Informasi yang dihimpun Media LiputanJatimBersatu.com dari berbagai sumber menyebut adanya dugaan nominal uang mencapai Rp143 juta yang dikaitkan dengan penanganan perkara tersebut. Namun hingga saat ini, belum ada penjelasan resmi yang dapat menjawab berbagai pertanyaan yang berkembang di tengah masyarakat.
Minimnya informasi yang disampaikan kepada publik memunculkan beragam spekulasi. Masyarakat pun mempertanyakan sejauh mana transparansi dalam penanganan perkara tersebut, termasuk kejelasan status hukum pihak yang diamankan dan kebenaran informasi mengenai dugaan nominal uang yang beredar luas.
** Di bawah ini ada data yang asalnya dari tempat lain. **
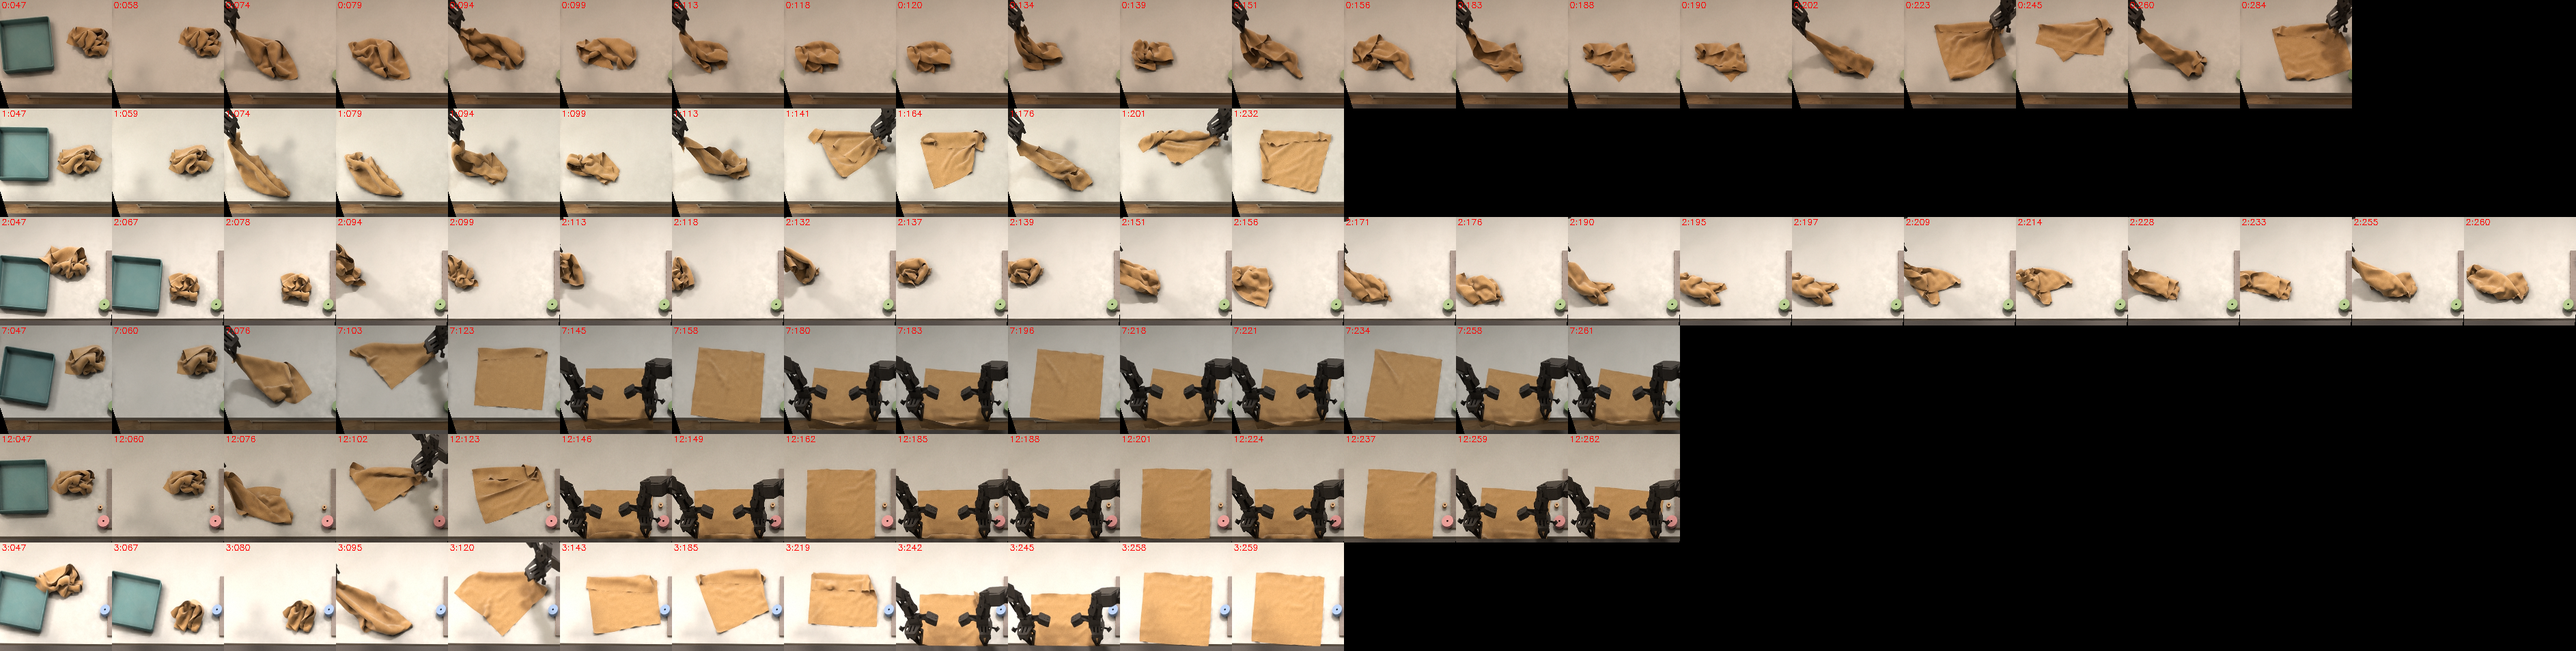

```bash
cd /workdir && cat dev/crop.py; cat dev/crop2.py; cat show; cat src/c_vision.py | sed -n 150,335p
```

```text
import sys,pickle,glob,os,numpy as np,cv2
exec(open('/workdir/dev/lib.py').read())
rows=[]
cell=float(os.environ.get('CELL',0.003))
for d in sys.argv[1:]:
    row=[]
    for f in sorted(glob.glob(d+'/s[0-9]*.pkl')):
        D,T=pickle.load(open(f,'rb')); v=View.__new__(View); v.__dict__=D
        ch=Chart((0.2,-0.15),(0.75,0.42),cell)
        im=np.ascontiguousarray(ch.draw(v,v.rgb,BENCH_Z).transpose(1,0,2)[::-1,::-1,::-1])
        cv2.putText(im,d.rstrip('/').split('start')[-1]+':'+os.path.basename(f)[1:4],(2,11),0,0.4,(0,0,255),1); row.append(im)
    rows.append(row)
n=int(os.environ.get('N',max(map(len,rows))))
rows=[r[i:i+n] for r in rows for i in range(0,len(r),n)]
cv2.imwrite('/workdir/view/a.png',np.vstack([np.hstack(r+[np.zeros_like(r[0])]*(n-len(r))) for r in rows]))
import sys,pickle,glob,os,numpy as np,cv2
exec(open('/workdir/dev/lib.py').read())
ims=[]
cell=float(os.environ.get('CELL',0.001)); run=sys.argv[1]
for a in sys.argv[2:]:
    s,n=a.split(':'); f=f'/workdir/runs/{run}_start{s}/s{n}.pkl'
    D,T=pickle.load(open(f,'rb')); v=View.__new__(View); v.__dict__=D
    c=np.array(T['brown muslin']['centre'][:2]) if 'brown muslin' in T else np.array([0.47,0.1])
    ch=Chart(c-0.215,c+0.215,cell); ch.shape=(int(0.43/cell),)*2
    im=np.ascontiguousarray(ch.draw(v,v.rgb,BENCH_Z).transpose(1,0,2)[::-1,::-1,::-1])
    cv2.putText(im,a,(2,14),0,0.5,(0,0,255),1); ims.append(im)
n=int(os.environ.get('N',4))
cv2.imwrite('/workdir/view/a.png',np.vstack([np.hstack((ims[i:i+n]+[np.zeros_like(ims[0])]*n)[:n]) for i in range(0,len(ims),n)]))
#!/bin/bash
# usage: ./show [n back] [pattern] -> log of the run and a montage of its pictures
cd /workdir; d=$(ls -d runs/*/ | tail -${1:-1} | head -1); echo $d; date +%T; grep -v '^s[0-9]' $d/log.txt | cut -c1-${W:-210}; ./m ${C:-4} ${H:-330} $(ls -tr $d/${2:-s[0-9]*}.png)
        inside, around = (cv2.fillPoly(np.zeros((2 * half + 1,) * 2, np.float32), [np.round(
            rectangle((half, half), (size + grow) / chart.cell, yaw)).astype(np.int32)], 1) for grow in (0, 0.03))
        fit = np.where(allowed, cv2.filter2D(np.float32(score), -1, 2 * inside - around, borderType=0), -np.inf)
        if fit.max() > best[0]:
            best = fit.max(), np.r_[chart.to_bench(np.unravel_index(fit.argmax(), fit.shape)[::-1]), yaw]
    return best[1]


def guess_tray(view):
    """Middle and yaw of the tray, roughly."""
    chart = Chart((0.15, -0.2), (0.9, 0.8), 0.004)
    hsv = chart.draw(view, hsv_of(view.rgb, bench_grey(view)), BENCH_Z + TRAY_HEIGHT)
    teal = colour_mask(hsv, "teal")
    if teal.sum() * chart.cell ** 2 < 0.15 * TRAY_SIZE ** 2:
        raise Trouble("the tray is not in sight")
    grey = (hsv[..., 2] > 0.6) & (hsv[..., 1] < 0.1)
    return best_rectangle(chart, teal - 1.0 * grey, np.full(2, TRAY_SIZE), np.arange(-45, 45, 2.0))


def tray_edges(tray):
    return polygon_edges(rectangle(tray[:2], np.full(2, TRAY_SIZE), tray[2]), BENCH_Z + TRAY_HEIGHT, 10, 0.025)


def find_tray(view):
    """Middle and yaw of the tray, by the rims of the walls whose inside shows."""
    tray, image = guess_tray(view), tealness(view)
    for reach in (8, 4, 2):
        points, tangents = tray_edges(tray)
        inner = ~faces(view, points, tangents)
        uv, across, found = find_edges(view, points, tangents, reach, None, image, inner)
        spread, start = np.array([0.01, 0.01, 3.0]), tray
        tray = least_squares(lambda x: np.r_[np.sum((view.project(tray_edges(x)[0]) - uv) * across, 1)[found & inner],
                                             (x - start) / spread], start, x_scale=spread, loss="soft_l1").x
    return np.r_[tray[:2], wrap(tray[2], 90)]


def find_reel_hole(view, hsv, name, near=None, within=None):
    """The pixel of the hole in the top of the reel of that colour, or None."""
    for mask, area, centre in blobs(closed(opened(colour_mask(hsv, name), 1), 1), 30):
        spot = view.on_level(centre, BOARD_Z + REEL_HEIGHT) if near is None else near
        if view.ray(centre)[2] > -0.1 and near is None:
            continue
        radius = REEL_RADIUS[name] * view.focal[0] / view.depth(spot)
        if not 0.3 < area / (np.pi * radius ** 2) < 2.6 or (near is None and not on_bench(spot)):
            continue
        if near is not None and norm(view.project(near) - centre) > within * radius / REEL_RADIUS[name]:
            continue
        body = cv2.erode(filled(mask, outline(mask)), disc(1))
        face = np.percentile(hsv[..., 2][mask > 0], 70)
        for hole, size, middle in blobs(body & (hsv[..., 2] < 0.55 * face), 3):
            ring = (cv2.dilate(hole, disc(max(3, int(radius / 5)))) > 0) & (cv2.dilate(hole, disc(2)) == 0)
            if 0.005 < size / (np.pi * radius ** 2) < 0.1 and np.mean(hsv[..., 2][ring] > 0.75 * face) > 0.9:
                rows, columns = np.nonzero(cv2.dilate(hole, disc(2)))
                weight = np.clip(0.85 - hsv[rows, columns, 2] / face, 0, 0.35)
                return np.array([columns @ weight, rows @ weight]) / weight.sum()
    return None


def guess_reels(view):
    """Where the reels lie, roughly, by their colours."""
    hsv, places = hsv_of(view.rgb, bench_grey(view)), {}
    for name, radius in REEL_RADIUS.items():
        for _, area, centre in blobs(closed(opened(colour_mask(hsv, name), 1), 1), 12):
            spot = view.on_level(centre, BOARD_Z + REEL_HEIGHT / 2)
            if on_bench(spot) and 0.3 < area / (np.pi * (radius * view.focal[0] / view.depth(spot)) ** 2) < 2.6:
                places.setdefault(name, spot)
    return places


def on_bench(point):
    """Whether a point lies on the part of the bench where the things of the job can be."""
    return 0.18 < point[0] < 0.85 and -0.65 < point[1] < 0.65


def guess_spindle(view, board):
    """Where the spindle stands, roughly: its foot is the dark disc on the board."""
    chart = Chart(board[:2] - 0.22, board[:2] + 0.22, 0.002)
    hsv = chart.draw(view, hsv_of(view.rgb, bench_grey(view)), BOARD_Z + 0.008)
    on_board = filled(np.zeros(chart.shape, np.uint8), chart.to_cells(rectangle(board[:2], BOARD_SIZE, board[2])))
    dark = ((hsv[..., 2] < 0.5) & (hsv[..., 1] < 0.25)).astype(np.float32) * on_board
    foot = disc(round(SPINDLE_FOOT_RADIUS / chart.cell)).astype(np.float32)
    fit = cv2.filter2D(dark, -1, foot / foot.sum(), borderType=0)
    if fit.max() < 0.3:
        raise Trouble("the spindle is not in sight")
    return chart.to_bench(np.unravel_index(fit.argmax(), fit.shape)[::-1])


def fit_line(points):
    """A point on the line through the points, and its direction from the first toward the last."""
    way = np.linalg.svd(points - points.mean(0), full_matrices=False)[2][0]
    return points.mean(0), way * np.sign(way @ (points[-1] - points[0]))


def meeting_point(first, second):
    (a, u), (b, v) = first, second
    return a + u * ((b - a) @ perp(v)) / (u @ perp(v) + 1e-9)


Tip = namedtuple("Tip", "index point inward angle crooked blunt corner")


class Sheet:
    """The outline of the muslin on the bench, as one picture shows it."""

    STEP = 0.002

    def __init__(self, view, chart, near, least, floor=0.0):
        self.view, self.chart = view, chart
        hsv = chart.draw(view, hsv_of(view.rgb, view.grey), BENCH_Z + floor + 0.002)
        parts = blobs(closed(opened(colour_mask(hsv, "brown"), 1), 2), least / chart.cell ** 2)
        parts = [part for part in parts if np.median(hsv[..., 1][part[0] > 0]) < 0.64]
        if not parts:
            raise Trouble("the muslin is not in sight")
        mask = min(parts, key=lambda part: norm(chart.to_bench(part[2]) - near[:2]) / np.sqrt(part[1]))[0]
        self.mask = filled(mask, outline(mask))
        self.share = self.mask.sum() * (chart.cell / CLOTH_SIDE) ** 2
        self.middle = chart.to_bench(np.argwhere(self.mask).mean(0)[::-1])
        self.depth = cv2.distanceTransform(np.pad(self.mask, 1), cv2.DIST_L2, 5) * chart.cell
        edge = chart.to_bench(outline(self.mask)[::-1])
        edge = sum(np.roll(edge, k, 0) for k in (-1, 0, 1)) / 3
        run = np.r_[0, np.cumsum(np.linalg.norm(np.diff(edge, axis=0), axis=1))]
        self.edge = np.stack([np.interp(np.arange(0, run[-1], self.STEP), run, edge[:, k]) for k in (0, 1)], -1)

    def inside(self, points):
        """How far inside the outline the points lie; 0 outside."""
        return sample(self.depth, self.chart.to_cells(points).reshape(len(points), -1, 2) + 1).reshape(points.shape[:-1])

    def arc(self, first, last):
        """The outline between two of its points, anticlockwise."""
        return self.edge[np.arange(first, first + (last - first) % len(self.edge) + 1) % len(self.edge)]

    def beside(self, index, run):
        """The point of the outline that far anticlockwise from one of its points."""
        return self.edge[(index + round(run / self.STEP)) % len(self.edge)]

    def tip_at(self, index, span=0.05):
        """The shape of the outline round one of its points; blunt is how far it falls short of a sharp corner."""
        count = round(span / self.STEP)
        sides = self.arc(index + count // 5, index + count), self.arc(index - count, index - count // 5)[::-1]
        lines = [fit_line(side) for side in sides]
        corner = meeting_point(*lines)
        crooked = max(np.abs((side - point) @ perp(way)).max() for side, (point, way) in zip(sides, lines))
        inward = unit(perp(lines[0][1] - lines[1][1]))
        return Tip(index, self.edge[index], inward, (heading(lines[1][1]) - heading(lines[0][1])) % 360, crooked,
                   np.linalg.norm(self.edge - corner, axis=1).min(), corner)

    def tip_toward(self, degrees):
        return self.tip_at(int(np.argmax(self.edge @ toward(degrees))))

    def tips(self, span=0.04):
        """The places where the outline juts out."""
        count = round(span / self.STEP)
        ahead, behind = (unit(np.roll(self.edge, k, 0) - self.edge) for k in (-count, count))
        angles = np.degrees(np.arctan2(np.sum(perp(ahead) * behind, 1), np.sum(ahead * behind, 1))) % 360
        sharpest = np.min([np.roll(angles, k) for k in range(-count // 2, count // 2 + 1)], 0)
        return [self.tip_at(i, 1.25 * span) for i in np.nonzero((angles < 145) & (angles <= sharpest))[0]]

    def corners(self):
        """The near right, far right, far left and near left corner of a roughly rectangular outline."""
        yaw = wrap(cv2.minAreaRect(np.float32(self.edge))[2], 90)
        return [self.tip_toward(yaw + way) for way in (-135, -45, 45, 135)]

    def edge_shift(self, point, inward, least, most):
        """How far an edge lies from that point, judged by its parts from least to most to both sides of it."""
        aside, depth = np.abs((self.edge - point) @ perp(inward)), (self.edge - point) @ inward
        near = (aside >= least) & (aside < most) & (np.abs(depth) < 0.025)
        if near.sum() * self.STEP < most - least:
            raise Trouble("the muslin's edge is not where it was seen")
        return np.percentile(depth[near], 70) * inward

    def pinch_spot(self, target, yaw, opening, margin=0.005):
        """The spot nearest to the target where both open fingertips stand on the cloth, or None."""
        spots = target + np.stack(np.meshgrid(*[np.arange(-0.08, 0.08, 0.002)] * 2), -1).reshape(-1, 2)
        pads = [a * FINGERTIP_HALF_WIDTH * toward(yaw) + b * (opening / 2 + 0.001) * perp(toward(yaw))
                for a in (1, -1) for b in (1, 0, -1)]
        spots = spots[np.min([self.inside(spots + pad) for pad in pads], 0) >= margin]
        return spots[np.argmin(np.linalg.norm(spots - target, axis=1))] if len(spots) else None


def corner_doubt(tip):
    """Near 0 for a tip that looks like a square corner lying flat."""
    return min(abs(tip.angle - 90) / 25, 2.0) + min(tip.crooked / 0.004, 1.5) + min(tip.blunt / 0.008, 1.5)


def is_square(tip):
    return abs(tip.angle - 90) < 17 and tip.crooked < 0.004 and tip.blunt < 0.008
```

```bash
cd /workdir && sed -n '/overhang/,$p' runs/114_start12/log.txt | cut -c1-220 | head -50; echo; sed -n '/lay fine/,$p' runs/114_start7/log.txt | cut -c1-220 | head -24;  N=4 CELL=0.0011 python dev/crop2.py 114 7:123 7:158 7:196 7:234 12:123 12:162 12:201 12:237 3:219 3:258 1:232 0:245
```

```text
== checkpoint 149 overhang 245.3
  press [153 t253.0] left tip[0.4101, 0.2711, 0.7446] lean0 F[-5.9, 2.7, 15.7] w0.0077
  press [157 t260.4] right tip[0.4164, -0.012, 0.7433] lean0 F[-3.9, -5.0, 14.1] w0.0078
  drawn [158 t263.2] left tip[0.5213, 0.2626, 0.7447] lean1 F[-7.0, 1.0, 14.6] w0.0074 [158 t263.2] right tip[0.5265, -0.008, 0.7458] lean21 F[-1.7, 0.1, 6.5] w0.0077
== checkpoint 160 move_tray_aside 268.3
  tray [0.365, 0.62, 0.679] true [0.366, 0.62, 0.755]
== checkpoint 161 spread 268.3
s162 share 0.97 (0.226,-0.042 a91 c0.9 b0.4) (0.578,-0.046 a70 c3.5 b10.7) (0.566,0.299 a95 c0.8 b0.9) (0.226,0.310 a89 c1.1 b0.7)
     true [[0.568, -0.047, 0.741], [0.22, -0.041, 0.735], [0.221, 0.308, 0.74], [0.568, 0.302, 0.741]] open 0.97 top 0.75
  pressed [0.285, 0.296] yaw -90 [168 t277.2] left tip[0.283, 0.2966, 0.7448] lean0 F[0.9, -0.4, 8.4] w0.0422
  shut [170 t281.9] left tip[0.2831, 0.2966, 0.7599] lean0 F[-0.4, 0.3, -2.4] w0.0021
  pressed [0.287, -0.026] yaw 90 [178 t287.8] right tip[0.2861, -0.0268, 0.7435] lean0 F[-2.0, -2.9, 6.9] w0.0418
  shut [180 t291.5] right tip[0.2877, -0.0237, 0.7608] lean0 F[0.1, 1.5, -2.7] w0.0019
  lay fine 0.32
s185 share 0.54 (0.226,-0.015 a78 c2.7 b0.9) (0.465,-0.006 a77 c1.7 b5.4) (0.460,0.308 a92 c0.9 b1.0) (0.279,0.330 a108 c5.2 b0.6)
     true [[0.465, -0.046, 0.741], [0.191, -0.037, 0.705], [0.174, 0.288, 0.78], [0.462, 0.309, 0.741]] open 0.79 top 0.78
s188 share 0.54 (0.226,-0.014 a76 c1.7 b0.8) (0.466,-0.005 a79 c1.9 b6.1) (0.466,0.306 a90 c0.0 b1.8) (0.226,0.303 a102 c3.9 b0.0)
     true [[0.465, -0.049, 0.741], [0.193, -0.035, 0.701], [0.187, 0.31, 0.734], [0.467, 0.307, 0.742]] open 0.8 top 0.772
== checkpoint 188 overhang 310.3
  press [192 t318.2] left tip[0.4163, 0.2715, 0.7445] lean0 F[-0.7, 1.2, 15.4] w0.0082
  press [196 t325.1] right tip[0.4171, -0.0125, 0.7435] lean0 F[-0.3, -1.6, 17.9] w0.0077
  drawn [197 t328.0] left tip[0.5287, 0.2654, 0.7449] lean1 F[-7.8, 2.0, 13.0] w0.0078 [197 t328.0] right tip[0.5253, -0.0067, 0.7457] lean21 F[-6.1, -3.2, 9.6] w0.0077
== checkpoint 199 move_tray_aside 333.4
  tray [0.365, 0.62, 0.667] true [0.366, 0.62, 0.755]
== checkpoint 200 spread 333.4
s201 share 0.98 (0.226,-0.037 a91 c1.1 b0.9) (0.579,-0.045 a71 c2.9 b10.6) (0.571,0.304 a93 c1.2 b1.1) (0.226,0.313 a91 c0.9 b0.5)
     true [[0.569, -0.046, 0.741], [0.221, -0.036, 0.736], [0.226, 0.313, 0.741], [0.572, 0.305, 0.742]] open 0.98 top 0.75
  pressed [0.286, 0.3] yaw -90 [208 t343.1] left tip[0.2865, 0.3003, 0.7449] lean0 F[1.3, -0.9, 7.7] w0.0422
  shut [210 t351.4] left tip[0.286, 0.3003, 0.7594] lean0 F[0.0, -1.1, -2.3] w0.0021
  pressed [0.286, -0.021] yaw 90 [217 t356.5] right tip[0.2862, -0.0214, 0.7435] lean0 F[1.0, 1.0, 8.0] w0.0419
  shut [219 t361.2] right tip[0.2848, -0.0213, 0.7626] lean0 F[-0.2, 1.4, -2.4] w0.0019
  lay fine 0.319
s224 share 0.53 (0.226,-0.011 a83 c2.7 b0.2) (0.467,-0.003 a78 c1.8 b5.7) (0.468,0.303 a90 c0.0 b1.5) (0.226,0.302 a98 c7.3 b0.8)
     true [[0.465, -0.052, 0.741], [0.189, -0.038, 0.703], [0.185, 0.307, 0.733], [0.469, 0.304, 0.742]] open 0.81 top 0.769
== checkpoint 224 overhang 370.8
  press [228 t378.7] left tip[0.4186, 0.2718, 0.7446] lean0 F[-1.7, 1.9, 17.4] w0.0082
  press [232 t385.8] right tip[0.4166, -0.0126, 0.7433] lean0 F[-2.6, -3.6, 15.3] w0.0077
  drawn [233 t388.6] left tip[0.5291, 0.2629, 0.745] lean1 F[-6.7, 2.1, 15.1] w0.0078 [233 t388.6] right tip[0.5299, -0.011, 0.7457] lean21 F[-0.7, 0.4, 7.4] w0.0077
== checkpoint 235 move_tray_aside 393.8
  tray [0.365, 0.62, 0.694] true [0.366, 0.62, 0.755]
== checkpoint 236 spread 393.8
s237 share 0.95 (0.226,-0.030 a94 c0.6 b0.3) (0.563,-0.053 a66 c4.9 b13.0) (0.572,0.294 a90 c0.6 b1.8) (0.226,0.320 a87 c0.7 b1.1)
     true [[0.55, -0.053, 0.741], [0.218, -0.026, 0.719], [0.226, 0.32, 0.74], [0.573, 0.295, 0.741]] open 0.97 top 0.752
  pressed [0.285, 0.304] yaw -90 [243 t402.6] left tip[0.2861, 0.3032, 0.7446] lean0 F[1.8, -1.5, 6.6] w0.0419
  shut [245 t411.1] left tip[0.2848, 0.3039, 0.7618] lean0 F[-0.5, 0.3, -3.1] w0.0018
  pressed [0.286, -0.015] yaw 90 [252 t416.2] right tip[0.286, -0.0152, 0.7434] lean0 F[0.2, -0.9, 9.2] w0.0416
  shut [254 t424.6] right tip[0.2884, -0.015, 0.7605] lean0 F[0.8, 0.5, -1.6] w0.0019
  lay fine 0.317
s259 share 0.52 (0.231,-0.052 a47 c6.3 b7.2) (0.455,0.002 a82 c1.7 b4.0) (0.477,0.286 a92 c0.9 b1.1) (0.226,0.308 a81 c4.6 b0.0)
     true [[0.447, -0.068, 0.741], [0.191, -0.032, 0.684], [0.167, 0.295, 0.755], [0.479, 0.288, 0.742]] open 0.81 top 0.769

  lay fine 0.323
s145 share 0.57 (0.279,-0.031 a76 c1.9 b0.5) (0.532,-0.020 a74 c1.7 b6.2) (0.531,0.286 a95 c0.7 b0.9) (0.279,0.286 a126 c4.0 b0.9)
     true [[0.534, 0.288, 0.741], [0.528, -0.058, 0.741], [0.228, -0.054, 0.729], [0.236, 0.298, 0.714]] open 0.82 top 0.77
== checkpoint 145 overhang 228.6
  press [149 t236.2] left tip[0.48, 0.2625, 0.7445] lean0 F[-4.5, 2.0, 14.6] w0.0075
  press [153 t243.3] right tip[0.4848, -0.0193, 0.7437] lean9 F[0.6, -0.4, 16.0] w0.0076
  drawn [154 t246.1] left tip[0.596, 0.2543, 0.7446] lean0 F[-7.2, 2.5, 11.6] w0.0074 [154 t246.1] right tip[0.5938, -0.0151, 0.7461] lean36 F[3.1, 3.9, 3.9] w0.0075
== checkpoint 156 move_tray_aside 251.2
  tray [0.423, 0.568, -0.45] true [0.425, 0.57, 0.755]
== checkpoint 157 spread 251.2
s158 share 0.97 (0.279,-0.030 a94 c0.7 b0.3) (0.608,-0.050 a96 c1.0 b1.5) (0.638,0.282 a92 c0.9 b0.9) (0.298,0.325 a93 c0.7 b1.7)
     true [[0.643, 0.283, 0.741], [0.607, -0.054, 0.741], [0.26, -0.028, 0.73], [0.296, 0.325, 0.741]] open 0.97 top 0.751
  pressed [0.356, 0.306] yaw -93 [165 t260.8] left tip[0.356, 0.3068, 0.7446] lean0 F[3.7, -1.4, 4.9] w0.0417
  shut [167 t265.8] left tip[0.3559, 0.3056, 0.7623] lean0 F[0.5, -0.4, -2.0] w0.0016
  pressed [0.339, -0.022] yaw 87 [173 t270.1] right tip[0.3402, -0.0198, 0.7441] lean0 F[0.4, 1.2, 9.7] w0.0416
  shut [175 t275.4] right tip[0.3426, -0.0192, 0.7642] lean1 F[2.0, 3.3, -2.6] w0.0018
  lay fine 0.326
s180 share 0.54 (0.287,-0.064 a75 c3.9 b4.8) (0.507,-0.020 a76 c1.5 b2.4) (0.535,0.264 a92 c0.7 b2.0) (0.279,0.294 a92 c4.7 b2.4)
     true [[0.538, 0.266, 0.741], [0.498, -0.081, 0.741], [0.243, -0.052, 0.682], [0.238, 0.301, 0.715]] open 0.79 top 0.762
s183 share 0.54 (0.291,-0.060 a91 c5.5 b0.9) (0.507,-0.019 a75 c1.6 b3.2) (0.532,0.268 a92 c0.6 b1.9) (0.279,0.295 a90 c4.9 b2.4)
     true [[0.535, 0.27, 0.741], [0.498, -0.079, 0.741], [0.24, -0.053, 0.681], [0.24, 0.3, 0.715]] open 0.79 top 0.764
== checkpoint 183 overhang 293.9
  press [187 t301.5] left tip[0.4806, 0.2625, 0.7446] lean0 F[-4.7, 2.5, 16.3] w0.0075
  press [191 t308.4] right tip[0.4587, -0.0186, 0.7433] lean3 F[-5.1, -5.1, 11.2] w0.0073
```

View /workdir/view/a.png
Jika informasi tersebut tidak benar, publik berhak memperoleh klarifikasi resmi. Sebaliknya, apabila terdapat fakta-fakta yang mendukung informasi tersebut, maka penjelasan kepada masyarakat menjadi bagian dari akuntabilitas institusi penegak hukum yang bekerja atas nama negara.
Dalam perkara ini juga beredar informasi mengenai keterlibatan pendamping hukum bernama Budi. Namun hingga kini belum terdapat penjelasan resmi mengenai posisi maupun keterkaitannya dalam proses penanganan perkara tersebut.
Pengamat sosial menilai, keterbukaan informasi menjadi penting untuk menjaga kepercayaan publik terhadap institusi penegak hukum. Sebab, setiap informasi yang dibiarkan tanpa klarifikasi berpotensi melahirkan persepsi negatif dan menggerus kepercayaan masyarakat.
Media LiputanJatimBersatu.com telah berupaya melakukan konfirmasi kepada pihak Ditresnarkoba Polda Jawa Timur guna memperoleh penjelasan resmi terkait informasi yang berkembang. Namun hingga berita ini diterbitkan, belum ada tanggapan yang diterima redaksi.
Publik kini menunggu jawaban. Bukan sekadar bantahan atau pembenaran, melainkan penjelasan yang terang dan dapat dipertanggungjawabkan. Sebab dalam negara hukum, transparansi bukanlah pilihan, melainkan bagian dari kewajiban moral dan institusional untuk memastikan keadilan berjalan tanpa menyisakan tanda tanya di tengah masyarakat.
Hingga berita ini diturunkan, pihak Ditresnarkoba Polda Jawa Timur belum memberikan keterangan resmi. Redaksi membuka ruang seluas-luasnya untuk hak jawab dan hak klarifikasi sesuai Undang-Undang Nomor 40 Tahun 1999 tentang Pers.